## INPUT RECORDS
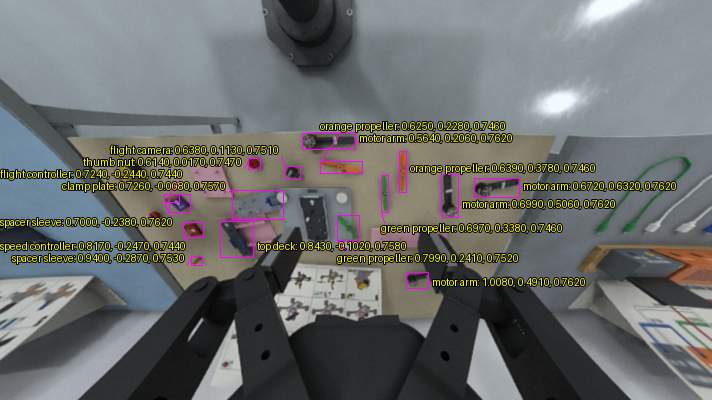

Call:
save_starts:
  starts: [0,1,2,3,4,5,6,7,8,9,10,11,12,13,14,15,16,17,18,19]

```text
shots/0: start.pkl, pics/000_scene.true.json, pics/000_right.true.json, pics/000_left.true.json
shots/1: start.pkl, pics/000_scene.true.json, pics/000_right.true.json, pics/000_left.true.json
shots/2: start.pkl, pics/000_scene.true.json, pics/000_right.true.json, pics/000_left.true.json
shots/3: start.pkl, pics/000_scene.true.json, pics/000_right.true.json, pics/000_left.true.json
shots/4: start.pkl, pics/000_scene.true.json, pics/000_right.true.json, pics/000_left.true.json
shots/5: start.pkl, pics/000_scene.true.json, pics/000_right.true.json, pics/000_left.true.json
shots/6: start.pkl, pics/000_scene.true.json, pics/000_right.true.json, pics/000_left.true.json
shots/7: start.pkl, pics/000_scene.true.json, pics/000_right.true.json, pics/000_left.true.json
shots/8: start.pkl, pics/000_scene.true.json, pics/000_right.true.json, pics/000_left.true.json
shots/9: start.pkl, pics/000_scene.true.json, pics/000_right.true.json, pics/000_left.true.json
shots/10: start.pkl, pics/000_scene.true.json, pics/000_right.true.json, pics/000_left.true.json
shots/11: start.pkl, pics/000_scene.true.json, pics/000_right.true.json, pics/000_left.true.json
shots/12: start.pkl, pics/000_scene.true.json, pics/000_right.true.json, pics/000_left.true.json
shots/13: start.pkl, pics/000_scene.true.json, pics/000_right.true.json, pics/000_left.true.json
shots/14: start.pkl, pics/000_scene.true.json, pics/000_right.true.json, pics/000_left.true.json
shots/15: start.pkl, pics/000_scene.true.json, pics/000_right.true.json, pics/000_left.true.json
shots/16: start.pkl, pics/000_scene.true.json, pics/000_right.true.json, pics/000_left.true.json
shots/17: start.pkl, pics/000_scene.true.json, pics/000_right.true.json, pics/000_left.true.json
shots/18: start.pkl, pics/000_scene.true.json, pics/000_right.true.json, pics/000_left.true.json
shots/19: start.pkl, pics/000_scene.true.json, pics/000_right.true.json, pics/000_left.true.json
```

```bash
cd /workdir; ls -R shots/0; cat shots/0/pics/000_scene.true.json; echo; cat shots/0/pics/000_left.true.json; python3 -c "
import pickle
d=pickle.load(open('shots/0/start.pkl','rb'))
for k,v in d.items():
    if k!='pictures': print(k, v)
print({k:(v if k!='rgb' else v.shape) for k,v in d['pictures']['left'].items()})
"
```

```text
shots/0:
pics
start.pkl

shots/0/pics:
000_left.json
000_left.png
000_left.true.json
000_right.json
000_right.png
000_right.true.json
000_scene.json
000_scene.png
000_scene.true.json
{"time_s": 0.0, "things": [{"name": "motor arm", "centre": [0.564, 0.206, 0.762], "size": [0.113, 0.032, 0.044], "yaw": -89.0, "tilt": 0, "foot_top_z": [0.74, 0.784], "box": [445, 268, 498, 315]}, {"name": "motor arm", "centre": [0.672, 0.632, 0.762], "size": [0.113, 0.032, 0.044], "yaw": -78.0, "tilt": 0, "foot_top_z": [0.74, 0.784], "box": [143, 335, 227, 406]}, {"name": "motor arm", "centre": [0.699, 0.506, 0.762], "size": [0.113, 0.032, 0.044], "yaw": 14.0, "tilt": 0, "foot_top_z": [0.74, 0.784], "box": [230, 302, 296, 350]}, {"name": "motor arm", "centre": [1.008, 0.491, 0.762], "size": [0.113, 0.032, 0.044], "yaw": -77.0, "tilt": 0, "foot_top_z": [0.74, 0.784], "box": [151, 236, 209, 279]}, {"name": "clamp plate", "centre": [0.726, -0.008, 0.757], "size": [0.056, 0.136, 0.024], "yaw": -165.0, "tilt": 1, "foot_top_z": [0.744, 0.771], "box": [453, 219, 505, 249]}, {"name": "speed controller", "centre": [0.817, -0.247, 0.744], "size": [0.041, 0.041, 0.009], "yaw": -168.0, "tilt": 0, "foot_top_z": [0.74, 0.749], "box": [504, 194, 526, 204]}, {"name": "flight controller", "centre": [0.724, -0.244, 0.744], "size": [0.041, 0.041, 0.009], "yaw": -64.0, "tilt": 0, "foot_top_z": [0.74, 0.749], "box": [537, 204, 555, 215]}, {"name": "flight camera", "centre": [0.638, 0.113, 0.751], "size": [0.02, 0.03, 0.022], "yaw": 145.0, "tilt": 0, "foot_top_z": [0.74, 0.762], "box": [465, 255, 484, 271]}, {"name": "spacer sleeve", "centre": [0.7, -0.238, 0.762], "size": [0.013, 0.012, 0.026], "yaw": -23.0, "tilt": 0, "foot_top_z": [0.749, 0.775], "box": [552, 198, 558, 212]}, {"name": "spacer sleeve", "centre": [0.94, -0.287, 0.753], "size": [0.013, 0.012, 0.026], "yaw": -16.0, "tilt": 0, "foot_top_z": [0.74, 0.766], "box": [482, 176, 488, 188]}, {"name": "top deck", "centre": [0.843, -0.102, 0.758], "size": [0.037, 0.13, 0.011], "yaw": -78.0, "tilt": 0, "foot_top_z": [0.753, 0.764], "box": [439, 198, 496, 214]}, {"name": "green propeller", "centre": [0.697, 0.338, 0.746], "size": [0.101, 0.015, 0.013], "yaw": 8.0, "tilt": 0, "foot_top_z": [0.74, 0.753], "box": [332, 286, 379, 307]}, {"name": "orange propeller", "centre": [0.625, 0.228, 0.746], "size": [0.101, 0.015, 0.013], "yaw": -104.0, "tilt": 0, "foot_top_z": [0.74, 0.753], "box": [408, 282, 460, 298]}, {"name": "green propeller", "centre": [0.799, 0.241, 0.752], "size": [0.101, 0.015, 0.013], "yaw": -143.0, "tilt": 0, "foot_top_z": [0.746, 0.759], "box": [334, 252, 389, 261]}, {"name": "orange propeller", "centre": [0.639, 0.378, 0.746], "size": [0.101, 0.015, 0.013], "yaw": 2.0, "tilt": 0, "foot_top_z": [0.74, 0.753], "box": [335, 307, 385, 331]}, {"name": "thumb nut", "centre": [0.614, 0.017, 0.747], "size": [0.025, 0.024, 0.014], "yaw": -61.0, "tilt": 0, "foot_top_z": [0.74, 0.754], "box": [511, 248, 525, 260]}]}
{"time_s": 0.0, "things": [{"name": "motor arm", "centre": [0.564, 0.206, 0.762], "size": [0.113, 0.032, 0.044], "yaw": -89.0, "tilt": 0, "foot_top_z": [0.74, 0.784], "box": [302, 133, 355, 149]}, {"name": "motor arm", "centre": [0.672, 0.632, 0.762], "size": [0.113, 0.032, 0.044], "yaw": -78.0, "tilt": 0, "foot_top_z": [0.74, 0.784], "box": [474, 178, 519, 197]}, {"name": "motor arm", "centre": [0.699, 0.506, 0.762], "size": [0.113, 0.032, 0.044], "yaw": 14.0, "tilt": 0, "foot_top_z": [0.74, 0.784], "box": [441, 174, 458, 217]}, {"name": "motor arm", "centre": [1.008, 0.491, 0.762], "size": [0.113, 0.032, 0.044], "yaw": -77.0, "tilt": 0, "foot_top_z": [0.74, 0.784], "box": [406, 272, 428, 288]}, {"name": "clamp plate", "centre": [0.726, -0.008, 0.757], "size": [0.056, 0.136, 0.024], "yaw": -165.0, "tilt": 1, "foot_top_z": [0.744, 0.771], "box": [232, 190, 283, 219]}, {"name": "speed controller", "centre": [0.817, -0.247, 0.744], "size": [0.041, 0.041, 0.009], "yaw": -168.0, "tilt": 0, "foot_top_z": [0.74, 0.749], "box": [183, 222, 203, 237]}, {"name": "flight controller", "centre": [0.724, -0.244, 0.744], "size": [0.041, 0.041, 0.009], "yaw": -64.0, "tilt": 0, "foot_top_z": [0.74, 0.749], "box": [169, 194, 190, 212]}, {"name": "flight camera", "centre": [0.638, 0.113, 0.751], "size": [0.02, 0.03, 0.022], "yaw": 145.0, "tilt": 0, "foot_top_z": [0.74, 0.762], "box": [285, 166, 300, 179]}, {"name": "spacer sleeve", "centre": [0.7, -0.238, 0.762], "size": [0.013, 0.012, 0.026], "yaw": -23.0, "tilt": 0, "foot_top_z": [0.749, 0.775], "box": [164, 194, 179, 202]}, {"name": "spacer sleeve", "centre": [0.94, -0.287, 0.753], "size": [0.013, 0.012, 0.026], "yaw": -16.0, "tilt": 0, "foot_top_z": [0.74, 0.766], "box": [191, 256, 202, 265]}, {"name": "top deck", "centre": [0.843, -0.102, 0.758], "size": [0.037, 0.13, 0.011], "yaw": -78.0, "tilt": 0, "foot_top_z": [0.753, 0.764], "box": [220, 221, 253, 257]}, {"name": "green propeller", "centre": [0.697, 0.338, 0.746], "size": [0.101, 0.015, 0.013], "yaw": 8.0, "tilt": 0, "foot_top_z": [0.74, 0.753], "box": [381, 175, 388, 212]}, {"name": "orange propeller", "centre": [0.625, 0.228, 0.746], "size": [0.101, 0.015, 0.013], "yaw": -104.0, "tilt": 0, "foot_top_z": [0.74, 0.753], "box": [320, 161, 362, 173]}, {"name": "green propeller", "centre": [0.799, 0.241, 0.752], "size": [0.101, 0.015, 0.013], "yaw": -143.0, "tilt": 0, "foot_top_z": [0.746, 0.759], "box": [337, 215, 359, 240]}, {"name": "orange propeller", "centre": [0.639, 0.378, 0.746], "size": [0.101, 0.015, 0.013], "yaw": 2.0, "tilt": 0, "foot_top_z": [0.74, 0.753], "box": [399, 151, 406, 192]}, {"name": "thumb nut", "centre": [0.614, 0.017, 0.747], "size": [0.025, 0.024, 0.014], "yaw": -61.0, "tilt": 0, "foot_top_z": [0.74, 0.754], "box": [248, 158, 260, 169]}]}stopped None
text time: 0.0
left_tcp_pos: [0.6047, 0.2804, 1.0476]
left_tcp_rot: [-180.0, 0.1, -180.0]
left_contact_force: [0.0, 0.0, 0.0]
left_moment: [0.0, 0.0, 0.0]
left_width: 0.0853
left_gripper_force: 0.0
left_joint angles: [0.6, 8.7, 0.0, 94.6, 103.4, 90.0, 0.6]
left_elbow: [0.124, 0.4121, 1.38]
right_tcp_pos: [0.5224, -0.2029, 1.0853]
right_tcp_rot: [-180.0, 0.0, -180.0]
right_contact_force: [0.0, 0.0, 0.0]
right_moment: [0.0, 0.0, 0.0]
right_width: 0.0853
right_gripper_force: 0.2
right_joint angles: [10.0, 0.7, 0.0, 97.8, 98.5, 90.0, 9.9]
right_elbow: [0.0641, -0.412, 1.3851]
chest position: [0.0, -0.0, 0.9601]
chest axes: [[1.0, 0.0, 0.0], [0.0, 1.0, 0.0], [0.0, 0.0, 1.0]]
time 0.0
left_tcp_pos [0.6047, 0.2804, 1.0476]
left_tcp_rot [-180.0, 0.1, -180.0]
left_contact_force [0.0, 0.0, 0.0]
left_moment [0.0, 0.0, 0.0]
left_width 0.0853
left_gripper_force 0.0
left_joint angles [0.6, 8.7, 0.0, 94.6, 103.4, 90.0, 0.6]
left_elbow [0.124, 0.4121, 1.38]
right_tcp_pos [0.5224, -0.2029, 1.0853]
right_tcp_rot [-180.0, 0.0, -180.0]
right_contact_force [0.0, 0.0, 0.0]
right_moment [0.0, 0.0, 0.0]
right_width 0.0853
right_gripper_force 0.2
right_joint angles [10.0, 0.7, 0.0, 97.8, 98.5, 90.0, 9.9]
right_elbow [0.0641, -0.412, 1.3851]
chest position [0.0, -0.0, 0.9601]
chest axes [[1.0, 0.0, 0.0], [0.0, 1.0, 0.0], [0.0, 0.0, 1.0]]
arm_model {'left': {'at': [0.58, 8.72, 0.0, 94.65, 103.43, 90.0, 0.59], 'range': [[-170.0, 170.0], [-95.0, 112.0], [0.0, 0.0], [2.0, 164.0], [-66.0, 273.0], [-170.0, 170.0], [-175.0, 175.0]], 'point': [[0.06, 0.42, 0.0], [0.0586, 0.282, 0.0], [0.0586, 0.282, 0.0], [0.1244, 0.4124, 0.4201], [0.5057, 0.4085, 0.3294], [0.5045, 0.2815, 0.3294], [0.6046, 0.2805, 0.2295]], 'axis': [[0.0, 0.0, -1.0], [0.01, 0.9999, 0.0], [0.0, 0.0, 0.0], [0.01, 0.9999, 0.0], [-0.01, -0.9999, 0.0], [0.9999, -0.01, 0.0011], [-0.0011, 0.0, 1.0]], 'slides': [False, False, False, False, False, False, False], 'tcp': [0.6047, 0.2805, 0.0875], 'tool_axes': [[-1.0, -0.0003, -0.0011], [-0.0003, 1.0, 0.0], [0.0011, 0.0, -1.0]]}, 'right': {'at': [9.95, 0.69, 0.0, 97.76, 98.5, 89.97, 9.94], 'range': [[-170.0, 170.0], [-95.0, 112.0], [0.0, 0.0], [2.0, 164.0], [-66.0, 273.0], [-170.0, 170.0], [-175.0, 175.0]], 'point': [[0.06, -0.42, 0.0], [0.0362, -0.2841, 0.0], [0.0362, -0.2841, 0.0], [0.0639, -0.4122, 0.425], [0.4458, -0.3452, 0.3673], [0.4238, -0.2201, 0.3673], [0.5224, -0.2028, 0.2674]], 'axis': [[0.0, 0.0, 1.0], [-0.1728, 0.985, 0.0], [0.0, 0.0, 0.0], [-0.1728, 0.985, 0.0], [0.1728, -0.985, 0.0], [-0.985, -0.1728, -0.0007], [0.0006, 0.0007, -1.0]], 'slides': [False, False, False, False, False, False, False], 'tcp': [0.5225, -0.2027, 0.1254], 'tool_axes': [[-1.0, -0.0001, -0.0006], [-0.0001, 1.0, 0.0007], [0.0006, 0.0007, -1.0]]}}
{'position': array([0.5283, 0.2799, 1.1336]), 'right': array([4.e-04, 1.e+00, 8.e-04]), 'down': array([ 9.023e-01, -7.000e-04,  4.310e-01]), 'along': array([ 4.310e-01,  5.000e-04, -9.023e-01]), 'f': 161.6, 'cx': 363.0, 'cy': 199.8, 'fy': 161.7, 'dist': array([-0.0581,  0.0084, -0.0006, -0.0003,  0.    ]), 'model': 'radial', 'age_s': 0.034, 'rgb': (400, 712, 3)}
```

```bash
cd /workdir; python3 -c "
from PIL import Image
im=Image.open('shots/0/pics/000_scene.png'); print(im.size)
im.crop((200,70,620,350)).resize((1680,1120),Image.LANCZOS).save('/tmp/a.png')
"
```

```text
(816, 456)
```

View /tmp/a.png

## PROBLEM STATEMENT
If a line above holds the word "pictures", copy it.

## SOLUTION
    if k!='pictures': print(k, v)
print({k:(v if k!='rgb' else v.shape) for k,v in d['pictures']['left'].items()})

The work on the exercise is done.